Automated data discovery and classification solutions augmented with AI can significantly reduce the amount of time required to build and maintain such a map.
Facilitating Timely Retention
One of the important aspects of personal data management is properly archiving or discarding the data in accordance with the policies. Content management technologies can help identify such data; and when paired with classification, you can automate the workflows and reduce your company’s liability for storing personal data longer than can be justified by the business needs and by your policies.
3. Protect Systems and Data
The cybersecurity space is booming with hundreds of solutions, many of which rely on AI for intrusion detection, user behavior analytics, phishing and malware detection, and much more.
The Role of Data Quality
For many AI initiatives — whether they are related to compliance assurance or fraud detection, for example — data quality often becomes one of the major points of failure. In the report Driving Value with Machine Learning in Banking, which was co-authored by Darya Shmat, business development management at the Itransition Group, data preparation is highlighted as the second critical step in the machine learning implementation roadmap.
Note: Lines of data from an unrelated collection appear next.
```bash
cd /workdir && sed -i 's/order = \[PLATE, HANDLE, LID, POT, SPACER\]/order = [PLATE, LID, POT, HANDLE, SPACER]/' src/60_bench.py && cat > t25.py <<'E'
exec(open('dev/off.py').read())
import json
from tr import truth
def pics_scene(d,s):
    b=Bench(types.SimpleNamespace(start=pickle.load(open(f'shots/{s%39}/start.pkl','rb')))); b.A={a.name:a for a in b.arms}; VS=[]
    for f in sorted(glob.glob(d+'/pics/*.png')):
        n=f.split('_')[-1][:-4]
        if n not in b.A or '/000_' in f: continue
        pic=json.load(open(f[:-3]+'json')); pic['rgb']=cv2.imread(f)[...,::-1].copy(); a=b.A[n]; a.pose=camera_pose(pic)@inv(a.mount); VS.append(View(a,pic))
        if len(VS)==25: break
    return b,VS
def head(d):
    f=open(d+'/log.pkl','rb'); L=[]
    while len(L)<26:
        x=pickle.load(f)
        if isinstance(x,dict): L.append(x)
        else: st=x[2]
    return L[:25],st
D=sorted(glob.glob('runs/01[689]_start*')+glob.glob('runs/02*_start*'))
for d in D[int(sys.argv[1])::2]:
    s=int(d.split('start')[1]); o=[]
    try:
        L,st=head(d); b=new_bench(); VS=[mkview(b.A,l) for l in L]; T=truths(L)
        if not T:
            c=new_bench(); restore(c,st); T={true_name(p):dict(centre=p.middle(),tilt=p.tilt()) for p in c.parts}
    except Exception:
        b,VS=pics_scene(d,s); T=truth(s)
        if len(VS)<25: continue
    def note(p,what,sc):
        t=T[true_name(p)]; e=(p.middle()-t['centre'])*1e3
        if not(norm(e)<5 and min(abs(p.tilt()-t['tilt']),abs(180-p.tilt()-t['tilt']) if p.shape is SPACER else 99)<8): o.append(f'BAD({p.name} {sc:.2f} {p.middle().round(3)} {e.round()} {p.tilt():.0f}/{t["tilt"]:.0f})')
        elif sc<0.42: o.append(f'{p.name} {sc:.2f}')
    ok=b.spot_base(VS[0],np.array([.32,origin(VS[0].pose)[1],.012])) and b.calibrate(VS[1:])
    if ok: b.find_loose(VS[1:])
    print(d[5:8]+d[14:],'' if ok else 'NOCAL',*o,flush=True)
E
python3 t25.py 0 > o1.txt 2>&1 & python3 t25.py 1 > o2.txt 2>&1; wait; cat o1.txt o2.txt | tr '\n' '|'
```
This means that the data used in training a machine learning model needs to be secure, transparent and bias-free for the model to comply with data privacy regulations.
To meet these rigorous data quality requirements, businesses may be put in a position where they will have to invest millions, if not billions to address the data privacy imperative (consider the case of PNC Financial Services that spent $1.2 billion on modernizing their data infrastructure).
There are, however, 5 feasible steps that will offer data quality assurance within every company's reach.
- Cleaning data at the point of capture.
- Properly labeling data when used for supervised machine learning.
- Implementing a numbering system for cross-referencing between databases.
- Maintaining a cleaned "golden copy" of data aggregated from external sources.
- Updating data to prevent its decay over time.
“I see more use cases for AI in compliance emerging right now,” Shmat said. “Natural language processing seems by far most helpful in terms of taking some administrative burden off compliance managers, but intelligent face recognition technologies have made a leap forward too in identity management.”